21 de ago. de 2011

Invisibilidade pública

O leitor Darko Hunter fez uma sugestão de post. Mostrou para mim, por e-mail, um estudo científico feito sobre a rotina de uma moradora de rua.

Resumidamente, ela alterna estados onde xinga e agride estranhos na rua com outros onde é calma e pede comida ou dinheiro. Mas o mais interessante mesmo é a questão de que ela fala sozinha.


Eis duas perguntas que Darko fez, respondidas:


1) Quando ela pede alimento com calma e gentilezas e em outras situações grita e insulta, é um processo de discriminação?


Sem dúvidas, diria que sim. Quando está sozinha, ela agride as pessoas, xingando, gritando, fazendo ameças, tudo de forma gratuita. Nesse estado a moradora de rua em questão assemelha-se a clássica "louca furiosa", do tipo que alguns gostariam de trancafiar em um hospício.
Contudo, quando precisa de comida ou dinheiro, mostra habilidades sociais para persuadir, conversa, demonstra gentileza.

As contingências da rua condicionaram isso. Por um lado é um bom negócio parecer malvada e agressiva (espantando assim possíveis agressores), e por outro lado uma pessoa simpática tem mais chances de obter favores de estranhos.


A moradora de rua teve esses 2 operantes reforçados, e consegue discriminar as circunstâncias adequadas de uso de cada um.

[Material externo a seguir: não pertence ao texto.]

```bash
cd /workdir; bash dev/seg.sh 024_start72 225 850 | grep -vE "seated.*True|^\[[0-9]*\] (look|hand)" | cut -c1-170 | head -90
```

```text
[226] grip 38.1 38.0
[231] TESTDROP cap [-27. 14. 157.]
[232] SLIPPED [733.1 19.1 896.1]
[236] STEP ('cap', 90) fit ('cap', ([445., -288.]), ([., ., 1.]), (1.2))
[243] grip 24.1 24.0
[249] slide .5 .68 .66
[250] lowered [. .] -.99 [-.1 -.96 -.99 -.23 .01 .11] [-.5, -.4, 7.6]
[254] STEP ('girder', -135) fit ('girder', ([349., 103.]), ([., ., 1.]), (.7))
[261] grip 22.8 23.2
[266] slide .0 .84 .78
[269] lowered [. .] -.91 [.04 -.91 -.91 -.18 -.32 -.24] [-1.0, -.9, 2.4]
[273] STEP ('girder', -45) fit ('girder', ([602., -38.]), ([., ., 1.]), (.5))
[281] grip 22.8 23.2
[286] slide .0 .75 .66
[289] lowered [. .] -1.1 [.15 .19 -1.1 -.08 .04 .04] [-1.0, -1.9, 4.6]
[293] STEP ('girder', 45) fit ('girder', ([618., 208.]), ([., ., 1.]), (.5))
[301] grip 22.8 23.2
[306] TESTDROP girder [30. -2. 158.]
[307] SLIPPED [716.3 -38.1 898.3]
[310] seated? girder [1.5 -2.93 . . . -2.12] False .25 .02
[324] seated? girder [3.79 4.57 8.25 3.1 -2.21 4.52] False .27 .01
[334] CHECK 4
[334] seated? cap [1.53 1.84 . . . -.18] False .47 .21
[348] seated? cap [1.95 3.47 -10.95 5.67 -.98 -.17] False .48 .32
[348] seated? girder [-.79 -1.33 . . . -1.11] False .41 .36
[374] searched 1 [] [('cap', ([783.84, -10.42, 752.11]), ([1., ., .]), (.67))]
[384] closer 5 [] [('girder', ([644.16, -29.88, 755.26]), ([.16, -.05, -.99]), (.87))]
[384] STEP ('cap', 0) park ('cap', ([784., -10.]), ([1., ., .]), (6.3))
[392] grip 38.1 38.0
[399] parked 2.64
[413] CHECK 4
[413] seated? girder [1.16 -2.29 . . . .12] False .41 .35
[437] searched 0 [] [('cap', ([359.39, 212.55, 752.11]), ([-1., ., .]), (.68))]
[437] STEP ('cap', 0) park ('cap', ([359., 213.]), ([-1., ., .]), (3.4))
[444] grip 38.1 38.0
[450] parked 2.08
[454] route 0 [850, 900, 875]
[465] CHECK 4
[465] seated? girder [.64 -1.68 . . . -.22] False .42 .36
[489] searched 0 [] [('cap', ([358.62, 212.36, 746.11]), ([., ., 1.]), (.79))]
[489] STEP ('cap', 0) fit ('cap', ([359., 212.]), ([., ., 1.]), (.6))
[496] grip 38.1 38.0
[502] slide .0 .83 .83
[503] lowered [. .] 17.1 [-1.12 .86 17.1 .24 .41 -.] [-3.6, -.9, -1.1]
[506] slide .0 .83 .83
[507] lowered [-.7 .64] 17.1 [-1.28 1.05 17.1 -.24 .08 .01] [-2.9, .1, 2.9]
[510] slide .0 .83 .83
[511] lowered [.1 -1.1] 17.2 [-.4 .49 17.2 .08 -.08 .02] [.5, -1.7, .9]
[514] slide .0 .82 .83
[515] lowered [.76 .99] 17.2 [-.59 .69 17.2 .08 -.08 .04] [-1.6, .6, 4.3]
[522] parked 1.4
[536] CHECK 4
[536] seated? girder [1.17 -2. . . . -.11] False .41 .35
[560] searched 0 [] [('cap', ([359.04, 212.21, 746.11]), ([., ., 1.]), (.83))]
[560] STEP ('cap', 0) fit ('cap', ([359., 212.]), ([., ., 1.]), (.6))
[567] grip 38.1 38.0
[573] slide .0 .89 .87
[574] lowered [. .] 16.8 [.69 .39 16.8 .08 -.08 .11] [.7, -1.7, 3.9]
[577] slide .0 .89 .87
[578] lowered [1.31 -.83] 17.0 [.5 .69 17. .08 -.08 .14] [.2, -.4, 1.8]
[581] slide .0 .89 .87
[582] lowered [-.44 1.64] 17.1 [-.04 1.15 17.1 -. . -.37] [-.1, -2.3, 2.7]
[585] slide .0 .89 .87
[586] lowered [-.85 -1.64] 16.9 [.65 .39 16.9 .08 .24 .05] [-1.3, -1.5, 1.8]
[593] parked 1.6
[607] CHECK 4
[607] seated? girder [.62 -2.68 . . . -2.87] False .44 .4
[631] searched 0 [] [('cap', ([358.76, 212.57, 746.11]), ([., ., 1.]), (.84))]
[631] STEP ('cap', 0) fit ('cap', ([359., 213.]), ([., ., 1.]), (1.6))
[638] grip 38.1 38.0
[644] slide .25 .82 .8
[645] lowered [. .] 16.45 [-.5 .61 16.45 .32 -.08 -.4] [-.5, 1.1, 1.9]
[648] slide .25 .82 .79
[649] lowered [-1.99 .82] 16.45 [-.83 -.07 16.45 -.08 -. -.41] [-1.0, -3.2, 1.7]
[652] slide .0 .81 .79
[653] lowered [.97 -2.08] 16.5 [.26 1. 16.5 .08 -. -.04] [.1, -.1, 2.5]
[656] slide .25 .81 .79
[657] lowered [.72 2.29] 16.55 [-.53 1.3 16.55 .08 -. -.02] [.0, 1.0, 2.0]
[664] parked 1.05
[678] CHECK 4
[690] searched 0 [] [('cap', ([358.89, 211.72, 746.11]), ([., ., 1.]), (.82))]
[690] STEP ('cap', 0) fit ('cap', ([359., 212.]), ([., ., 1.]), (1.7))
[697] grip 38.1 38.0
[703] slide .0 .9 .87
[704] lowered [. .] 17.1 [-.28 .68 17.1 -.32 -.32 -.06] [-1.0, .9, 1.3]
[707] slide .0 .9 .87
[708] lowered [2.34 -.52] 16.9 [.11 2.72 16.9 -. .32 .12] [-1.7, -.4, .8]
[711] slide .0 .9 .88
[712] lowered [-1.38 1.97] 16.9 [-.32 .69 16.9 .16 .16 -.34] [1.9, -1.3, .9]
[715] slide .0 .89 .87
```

2) No momento em que ela emite comportamento verbal ( como se houvesse alguém dialogando com ela. isto seria alucinação, como relatar isto na visão comportamental ?

Essa questão, Darko, me lembrou um trabalho acadêmico fascinante que li há alguns meses. Trata-se de uma pesquisa de campo, parte de um mestrado em Psicologia na USP. O tema: invisibilidade pública.


O pesquisador, Fernando Braga da Costa, se disfarçou de gari para checar o que aconteceria caso se passasse por um. O que descobriu foi impressionante: ele se tornou invisível aos olhos de todos. As pessoas não olhavam na direção dele, e quando olhavam, fingiam não o ver. Fernando relata que, em certo ponto, sentiu uma incrível solidão, mesmo no meio de uma rua lotada de São Paulo. Esse estado gerou sentimentos conflitantes, dentre eles o medo de se despersonalizar: deixar de ser uma pessoa de verdade.


Agora, imagine ser socialmente invisível por anos!


A solidão crônica é um fator de risco para o surgimento de comportamentos psicóticos, como alucinações. Pessoas que ficaram muito tempo isoladas em montanhas, quartéis ou desertos relatam que criavam amigos imaginários para passar o tempo, ou mesmo viam coisas que não existiam. A princípio, a privação social prolongada ativa o ver-encoberto (imaginação) de uma forma que estímulos que não estão lá são vistos como se estivessem. Isto é, a pessoa passa a confundir eventos privados com públicos ("Não sei se alguém me disse isso, ou eu apenas pensei").


A moradora de rua em questão pode até ser diagnosticada como esquizofrênica e tratada como tal. Mas e se o verdadeiro problema dela for abandono social?